- Born: Kingston, Ontario, Canada
- Education: B.S., civil engineering, Queen's University (1988) M.S. engineering, University of Toronto (1990) MBA, Queen's School of Business (1997)
- Employer: National Football League
- Spouse: Gordon McIlquham
- Children: 2
- Parent(s): David John Turcke Ann Cosgrove Zarichny

= Mary Ann Turcke =

Canadian media executive

Mary Ann Turcke is a Canadian media executive. She worked as a civil engineer, consultant, and IT operations manager before joining BCE in 2005. There, she had assumed various management roles, including president of Bell Media from 2014 to 2017. In 2017, she was hired by the National Football League to lead its digital media division, and was promoted to chief operating officer of the NFL the following year.

She was named to the Top 100 list of Canada's Most Powerful Women by the Women's Executive Network (WXN) in 2009, 2010, 2012, and 2013, and was inducted into the WXN Hall of Fame in 2013.

==Early life and education==
Mary Ann Turcke was born and grew up in Kingston, Ontario, Canada, the daughter of David John Turcke, a professor of engineering at Queen's University, and Ann Cosgrove Zarichny. She has a brother and sister, Erin and Robert.

She pursued her bachelor's degree in civil engineering at Queen's University, graduating in 1988. In 1990 she earned her master's degree in engineering at the University of Toronto. In 1996 she enrolled in the first Master of Business Administration program at the Smith School of Business, receiving her MBA in 1997.

==Career==
Turcke began her career as a civil engineer and project manager for the Ministry of Transportation of Ontario, designing and building highways and bridges.

After earning her MBA, she moved to A. T. Kearney Management Consultants, primarily as a consultant to railroad clients. In 1999 she moved to the IT sector, serving as vice president of operations and Canada general manager for Internet Pictures Corporation of Palo Alto, California, until 2001. From 2002 to 2005 she was a partner and board director at Codesta LLC.

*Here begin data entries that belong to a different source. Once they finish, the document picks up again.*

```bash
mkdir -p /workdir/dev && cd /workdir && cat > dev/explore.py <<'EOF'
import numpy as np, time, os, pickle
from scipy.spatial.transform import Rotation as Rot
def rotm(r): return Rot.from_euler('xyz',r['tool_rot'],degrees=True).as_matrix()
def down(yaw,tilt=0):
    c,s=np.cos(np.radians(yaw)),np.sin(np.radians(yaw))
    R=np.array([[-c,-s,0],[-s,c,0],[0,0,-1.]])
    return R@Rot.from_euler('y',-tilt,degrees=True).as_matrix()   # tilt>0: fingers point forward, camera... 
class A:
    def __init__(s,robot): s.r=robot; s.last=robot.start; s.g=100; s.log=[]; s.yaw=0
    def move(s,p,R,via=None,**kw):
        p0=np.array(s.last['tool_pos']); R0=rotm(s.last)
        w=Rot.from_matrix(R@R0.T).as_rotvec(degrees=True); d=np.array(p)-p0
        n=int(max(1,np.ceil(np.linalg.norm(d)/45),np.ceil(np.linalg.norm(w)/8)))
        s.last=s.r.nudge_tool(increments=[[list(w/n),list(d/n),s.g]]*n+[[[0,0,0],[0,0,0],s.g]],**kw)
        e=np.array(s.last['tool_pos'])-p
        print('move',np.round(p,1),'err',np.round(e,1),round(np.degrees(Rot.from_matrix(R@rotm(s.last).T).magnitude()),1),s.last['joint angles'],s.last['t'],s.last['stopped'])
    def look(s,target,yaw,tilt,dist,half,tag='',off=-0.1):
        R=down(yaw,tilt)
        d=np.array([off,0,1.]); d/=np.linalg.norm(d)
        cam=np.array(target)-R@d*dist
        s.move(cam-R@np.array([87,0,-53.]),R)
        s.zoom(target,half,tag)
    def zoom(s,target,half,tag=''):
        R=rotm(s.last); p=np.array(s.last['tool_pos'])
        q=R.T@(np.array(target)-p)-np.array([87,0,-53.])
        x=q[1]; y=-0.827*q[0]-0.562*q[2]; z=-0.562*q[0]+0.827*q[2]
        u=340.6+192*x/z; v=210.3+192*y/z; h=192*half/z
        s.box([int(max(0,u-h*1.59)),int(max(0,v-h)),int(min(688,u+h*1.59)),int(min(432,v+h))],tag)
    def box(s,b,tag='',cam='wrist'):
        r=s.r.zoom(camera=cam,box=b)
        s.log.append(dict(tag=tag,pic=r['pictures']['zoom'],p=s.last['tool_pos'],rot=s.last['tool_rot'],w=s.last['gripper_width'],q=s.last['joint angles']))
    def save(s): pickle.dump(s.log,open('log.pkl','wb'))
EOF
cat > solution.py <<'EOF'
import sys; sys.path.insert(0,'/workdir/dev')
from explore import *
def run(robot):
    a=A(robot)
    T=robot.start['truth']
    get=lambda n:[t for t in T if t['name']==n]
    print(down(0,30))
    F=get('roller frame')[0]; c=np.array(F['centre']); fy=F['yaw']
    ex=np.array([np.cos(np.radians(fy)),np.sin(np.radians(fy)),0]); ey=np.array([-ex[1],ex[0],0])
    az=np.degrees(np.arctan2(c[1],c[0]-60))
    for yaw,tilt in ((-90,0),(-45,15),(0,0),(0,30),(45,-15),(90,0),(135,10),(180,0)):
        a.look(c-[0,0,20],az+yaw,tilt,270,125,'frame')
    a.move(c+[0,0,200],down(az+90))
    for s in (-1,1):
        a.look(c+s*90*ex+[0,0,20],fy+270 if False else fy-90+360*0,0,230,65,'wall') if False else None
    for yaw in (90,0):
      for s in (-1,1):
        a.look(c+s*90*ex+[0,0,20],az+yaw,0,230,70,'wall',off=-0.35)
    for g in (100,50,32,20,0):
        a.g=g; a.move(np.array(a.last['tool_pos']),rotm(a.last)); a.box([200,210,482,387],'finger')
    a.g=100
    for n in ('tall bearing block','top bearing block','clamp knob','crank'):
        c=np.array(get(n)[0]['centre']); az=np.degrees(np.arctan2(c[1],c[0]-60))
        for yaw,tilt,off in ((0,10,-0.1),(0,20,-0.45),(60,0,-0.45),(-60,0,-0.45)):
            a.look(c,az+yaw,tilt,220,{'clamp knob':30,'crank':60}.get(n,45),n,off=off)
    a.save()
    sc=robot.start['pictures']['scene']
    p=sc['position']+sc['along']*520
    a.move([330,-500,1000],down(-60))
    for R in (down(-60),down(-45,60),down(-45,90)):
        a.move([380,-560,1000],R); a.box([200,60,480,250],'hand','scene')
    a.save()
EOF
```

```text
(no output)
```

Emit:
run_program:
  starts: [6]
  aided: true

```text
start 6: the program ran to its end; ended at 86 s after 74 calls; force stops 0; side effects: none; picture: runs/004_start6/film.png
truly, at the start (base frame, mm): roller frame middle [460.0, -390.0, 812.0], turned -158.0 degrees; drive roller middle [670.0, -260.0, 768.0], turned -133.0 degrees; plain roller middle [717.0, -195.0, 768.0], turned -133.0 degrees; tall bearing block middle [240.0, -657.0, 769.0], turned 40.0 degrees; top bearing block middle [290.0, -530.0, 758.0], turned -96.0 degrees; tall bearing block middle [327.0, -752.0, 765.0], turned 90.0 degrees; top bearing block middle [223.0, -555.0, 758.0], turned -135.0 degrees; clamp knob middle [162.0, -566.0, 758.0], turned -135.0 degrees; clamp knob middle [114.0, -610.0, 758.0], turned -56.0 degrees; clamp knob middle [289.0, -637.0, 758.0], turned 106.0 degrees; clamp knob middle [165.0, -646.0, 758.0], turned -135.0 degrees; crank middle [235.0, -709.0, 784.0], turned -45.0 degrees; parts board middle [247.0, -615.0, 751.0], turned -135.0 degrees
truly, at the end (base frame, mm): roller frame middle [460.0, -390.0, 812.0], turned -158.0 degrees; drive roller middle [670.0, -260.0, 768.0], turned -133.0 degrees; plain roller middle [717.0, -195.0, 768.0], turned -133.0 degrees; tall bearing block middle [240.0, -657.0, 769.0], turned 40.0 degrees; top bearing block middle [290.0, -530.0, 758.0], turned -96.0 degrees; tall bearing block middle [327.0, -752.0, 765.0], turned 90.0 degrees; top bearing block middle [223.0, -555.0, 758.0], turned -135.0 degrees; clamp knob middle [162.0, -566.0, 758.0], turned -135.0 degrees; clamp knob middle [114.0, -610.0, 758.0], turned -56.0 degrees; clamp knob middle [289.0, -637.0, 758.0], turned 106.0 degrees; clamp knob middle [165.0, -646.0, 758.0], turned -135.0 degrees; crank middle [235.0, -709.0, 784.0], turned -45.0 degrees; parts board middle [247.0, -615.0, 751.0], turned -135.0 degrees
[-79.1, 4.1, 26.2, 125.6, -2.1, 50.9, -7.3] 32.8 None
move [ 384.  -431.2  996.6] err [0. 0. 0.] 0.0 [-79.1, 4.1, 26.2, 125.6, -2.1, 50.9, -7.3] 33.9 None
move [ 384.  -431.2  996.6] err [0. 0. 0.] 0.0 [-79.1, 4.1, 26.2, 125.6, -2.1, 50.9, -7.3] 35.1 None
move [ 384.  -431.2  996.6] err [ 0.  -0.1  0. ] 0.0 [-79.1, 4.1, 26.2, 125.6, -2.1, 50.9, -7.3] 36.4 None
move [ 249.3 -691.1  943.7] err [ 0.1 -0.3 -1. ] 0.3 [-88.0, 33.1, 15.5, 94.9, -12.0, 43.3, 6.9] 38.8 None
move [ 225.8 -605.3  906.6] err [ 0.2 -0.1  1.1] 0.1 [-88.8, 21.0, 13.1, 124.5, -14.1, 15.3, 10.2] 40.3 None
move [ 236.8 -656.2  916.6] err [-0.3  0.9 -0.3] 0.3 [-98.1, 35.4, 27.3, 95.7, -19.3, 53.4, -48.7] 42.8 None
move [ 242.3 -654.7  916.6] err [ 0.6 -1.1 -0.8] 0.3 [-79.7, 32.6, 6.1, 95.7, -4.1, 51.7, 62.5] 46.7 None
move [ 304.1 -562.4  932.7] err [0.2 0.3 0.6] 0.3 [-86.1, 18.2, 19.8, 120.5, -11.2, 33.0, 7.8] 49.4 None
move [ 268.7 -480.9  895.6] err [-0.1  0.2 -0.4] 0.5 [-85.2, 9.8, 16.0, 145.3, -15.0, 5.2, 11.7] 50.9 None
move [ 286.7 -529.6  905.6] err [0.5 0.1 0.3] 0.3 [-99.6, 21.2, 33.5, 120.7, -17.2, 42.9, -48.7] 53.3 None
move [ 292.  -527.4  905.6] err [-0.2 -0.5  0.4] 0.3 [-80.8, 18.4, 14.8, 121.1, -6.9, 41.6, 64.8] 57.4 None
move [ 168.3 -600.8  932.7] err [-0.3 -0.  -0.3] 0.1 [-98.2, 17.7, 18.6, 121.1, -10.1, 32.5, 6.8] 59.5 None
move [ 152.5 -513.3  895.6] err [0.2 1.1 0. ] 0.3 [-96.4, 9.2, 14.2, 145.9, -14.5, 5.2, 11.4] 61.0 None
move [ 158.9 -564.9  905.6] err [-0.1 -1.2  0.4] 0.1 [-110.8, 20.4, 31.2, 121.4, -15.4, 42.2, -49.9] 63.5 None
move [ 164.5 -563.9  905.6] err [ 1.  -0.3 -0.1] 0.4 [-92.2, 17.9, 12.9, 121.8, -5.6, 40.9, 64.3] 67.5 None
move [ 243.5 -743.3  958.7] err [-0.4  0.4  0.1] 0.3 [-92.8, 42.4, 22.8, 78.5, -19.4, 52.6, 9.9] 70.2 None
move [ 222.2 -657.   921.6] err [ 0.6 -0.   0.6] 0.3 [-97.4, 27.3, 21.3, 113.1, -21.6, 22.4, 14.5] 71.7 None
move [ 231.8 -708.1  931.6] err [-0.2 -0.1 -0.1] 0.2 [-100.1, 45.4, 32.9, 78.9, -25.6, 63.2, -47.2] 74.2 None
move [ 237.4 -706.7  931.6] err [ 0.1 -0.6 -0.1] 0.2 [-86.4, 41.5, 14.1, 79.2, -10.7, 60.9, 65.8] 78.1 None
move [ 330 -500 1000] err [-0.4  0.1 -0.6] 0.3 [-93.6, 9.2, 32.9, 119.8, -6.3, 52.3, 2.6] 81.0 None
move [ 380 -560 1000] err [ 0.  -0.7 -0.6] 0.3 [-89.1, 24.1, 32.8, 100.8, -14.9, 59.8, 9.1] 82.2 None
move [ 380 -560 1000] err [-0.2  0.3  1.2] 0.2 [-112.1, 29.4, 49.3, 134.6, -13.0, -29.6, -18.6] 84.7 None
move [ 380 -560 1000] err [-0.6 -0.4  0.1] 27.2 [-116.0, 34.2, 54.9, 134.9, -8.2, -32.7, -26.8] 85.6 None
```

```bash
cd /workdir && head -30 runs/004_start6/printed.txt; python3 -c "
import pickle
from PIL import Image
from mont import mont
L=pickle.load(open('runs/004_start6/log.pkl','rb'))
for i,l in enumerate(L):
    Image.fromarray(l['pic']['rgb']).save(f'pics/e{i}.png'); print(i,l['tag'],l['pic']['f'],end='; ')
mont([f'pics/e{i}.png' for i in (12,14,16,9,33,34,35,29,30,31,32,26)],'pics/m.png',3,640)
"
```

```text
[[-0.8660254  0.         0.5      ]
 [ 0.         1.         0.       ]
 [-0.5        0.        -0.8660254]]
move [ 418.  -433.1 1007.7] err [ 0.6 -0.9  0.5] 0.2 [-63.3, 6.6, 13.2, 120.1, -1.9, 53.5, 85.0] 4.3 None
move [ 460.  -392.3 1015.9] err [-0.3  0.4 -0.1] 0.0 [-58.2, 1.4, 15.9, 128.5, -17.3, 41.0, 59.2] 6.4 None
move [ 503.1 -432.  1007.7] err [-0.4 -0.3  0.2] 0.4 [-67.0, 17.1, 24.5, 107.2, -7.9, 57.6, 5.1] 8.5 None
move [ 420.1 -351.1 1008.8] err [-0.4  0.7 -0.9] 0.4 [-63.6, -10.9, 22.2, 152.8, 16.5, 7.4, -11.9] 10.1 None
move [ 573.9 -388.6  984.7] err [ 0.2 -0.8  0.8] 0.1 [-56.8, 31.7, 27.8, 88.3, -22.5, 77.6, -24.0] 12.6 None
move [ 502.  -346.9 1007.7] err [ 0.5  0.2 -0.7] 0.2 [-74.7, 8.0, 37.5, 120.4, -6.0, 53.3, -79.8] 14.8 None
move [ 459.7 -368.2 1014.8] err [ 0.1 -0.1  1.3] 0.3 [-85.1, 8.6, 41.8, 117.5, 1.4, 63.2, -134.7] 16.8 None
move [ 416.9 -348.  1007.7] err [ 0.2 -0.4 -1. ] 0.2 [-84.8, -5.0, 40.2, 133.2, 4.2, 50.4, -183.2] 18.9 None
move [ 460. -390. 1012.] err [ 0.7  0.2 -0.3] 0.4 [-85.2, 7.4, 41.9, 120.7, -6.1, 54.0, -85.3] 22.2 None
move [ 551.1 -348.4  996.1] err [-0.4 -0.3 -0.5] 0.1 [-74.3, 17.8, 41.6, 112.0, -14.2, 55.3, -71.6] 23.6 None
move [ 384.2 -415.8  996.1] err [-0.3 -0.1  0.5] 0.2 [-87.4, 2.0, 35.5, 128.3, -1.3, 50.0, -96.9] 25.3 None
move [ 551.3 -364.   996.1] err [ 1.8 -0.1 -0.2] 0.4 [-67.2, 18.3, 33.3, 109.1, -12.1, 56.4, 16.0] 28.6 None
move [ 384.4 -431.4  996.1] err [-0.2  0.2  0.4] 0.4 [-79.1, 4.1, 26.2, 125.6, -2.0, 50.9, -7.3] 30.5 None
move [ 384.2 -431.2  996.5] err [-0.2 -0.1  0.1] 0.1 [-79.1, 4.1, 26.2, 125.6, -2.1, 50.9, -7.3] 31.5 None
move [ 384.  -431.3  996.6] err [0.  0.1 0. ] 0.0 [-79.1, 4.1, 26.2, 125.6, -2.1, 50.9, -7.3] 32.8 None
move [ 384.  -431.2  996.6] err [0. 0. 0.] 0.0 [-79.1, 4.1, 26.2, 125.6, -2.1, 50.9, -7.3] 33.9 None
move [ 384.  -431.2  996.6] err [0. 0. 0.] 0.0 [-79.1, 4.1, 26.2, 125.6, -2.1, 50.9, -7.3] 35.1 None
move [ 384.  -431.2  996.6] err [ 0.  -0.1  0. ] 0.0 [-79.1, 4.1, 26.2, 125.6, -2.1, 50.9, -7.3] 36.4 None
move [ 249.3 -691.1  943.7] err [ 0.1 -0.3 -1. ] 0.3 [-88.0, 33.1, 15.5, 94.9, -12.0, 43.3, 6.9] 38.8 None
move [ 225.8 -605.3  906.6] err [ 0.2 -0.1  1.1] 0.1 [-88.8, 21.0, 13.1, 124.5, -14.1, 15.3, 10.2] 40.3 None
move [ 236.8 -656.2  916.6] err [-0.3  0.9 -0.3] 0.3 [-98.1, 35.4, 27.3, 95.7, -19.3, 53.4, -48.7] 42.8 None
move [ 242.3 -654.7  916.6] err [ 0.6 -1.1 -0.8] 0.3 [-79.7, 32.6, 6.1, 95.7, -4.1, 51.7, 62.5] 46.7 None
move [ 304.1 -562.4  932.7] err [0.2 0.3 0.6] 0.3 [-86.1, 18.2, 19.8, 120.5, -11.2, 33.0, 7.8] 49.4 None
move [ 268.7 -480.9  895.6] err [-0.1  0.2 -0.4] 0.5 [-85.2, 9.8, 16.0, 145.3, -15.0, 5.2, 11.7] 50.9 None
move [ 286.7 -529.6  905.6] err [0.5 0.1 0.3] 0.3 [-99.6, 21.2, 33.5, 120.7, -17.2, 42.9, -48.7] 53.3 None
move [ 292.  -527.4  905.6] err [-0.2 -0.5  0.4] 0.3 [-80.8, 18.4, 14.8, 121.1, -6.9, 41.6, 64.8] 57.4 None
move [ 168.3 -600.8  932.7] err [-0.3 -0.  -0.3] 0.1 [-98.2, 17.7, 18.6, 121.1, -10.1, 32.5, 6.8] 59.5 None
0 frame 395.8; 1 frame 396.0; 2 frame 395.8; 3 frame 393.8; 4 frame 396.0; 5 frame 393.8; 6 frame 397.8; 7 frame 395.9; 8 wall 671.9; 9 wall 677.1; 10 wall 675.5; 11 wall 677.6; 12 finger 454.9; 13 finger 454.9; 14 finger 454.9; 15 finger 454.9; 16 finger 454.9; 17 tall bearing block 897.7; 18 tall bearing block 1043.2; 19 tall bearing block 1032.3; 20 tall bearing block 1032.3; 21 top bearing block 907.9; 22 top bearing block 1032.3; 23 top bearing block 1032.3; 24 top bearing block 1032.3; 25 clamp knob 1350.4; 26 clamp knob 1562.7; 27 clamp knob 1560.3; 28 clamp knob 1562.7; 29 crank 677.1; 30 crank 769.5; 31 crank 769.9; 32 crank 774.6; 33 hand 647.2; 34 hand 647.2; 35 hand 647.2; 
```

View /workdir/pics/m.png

In 2005, she joined Bell Canada as its Vice President of Customer Experience and Operations for Small Medium Businesses. overseeing a team of 1,000 employees. In 2008, she was promoted to Executive Vice President of Field Operations. In November 2014, she became Bell Media's president of media sales, before becoming the head of the division in April 2015 to replace the outgoing Kevin Crull.

Shortly after assuming her position, Turcke was criticized for remarks she made that classified the use of virtual private networks to evade geo-blocking and access the U.S. version of subscription-video-on-demand service Netflix as "stealing". As president, she led a major re-structuring of the company's executive staff in August 2015, in an effort to reduce its expenses.

On February 28, 2017, it was announced that Turcke would be stepping down from her position at Bell, and would be joining the National Football League as the President of NFL Media, overseeing NFL Network and the league's digital media platforms. On March 13, 2018, she was promoted to chief operating officer of the NFL, replacing the outgoing Tod Leiweke. Roger Goodell praised her performance as media head, citing the success of NFL Network since her arrival. Unlike Leiweke, football operations will not report to Turcke.

Turke left the NFL in 2020 to join the Infrastructure Partners L.P. as a Senior Advisor.

In February 2023, Turcke was appointed to the board of Skyworks Solutions.

==Other activities==
Turcke chairs the boards of Bell Technical Solutions and Expertech Corporation. In 2012, she was named to the board of Maple Leaf Sports & Entertainment. She is also a member of the advisory boards of the Smith School of Business, the capital campaign for the Queen's Faculty of Engineering and Applied Science(Smith Engineering) since 2019, and Sheena's Place, an organization for people with eating disorders. In 2016, Turcke joined the board of SickKids. She previously served on the boards of the Professional Engineers of Ontario (1993 to 1995), the Kingston Yacht Club (1996), CIBC Run for the Cure (2002), and the Tarragon Theatre (2006 to 2008).

==Honors==
Turcke was named to the Women's Executive Network's list of Canada's Most Powerful Women: Top 100 in 2009, 2010, 2012, and 2013. In 2013, she was inducted into the WXN Hall of Fame.

In February 2015 Turcke was named Woman of the Year by Women in Communications and Technology. Also in 2015, she was named one of the Top 25 Women of Influence by the Women of Influence organization.

==Personal life==
Turcke is married to Gordon McIlquham, also a native of Kingston, Ontario. McIlquham represented Canada in sailing at the 1988 Summer Olympics, competing in the men's two-person dinghy (470) class with Nigel Cochrane; the team placed 8th. Turcke, McIlquham, and their two daughters are all sailing enthusiasts and race on the same team out of the Royal Canadian Yacht Club.